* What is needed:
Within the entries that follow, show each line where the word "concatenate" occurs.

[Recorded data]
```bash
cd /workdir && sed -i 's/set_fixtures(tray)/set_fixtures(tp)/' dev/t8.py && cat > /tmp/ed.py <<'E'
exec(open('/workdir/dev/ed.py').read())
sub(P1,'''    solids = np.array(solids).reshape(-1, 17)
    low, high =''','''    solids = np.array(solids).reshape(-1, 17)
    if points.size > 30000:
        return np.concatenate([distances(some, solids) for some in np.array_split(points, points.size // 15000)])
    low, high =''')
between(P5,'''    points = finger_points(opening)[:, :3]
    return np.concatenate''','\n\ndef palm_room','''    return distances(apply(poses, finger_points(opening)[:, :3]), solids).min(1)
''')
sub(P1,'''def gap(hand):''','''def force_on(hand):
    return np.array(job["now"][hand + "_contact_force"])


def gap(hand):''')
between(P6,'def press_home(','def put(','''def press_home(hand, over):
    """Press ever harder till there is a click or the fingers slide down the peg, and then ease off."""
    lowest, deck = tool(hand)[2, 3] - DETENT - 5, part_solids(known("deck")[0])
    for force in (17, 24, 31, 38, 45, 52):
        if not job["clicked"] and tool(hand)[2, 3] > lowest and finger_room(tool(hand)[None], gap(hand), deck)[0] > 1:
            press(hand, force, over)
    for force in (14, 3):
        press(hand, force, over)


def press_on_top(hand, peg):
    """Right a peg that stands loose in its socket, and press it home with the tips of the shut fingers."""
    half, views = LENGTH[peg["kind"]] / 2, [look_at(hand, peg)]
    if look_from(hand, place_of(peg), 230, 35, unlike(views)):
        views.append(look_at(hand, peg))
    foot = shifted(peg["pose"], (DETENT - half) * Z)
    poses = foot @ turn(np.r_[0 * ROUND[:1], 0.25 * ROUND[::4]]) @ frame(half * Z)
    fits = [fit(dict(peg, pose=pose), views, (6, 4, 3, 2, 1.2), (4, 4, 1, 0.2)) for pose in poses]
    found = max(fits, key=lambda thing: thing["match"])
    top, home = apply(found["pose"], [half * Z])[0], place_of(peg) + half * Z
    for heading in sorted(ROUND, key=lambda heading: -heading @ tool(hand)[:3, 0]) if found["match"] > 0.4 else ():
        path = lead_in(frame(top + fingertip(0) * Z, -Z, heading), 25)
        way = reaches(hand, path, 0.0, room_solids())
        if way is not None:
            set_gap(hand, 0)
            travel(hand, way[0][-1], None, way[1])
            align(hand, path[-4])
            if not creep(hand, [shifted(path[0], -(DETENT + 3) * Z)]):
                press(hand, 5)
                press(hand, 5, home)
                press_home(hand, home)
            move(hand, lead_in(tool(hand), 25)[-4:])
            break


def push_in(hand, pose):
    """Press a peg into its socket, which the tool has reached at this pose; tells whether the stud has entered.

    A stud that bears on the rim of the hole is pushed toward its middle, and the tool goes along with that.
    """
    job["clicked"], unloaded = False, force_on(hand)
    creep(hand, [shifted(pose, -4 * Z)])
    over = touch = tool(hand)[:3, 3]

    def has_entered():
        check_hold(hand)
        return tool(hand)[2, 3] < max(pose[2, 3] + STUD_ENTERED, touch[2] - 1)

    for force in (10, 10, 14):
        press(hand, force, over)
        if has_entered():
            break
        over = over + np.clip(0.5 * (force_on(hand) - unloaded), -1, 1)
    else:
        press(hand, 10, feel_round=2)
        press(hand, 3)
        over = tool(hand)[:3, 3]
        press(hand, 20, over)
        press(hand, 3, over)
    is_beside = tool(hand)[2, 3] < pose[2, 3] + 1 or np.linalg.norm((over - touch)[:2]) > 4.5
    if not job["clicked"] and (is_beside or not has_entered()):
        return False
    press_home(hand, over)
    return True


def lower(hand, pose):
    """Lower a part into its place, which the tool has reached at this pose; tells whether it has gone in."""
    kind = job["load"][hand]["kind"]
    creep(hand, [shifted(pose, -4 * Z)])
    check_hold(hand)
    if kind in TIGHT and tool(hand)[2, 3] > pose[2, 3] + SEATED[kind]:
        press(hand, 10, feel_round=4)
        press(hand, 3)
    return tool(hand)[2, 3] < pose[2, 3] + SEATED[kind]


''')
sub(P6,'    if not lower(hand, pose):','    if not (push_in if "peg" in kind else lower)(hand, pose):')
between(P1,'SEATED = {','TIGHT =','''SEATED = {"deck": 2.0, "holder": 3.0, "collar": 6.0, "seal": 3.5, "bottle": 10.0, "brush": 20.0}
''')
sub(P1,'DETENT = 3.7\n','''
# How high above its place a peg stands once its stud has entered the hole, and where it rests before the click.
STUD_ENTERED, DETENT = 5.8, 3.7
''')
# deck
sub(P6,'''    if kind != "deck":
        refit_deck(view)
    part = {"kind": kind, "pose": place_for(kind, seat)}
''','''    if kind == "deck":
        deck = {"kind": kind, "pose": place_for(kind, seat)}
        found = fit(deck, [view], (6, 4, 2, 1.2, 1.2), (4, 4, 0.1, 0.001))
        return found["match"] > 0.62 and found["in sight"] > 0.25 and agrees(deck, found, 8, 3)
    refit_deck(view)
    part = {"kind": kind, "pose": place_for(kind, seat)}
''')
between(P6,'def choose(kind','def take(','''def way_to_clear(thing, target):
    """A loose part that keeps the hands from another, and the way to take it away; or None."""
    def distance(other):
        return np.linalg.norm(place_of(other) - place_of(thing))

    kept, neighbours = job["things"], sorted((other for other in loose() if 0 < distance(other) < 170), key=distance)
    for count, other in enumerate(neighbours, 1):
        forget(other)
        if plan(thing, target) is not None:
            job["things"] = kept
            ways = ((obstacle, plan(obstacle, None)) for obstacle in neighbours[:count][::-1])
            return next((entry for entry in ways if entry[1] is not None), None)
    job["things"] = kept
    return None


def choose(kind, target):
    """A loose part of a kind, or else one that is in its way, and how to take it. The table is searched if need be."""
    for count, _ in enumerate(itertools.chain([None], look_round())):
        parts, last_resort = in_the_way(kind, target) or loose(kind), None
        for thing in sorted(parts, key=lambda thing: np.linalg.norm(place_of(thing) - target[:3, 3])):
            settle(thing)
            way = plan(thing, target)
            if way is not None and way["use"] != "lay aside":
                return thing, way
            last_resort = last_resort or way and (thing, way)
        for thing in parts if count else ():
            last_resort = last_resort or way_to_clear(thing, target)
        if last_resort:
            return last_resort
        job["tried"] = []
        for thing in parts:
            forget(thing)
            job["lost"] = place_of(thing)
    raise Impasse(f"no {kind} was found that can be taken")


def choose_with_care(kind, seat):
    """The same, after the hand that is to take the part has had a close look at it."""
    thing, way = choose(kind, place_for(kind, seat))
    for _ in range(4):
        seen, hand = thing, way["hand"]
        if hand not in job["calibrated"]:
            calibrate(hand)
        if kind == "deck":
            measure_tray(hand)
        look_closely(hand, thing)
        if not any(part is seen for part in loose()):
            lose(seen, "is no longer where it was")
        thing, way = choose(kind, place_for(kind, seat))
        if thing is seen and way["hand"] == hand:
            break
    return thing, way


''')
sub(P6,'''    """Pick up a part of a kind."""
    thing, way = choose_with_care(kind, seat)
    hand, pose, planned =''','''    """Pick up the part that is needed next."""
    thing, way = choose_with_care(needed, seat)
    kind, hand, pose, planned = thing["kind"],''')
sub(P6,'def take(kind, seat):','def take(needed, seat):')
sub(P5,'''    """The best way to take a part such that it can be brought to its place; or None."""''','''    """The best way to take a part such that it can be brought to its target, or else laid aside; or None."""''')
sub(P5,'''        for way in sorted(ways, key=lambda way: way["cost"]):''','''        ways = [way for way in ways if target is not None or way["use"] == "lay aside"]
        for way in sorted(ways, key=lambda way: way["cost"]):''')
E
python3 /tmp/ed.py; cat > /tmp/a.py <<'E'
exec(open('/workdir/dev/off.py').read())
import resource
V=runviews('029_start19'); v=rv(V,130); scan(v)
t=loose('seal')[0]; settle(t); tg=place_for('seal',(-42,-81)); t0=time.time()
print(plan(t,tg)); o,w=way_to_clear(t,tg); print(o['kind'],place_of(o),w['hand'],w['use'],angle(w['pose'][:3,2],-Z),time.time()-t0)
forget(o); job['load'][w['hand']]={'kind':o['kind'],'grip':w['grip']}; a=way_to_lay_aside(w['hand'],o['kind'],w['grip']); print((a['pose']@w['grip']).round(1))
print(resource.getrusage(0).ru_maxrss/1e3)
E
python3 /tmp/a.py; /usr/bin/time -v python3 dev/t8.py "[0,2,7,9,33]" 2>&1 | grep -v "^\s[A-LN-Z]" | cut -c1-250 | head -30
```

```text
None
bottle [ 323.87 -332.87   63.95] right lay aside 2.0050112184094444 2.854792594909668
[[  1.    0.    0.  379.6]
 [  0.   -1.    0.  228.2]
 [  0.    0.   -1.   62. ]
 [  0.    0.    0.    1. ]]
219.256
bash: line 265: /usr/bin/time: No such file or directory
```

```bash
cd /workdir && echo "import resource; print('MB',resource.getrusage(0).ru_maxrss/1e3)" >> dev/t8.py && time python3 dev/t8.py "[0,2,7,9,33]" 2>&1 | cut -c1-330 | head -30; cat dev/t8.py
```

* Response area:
        return np.concatenate([distances(some, solids) for some in np.array_split(points, points.size // 15000)])
    return np.concatenate''','\n\ndef palm_room','''    return distances(apply(poses, finger_points(opening)[:, :3]), solids).min(1)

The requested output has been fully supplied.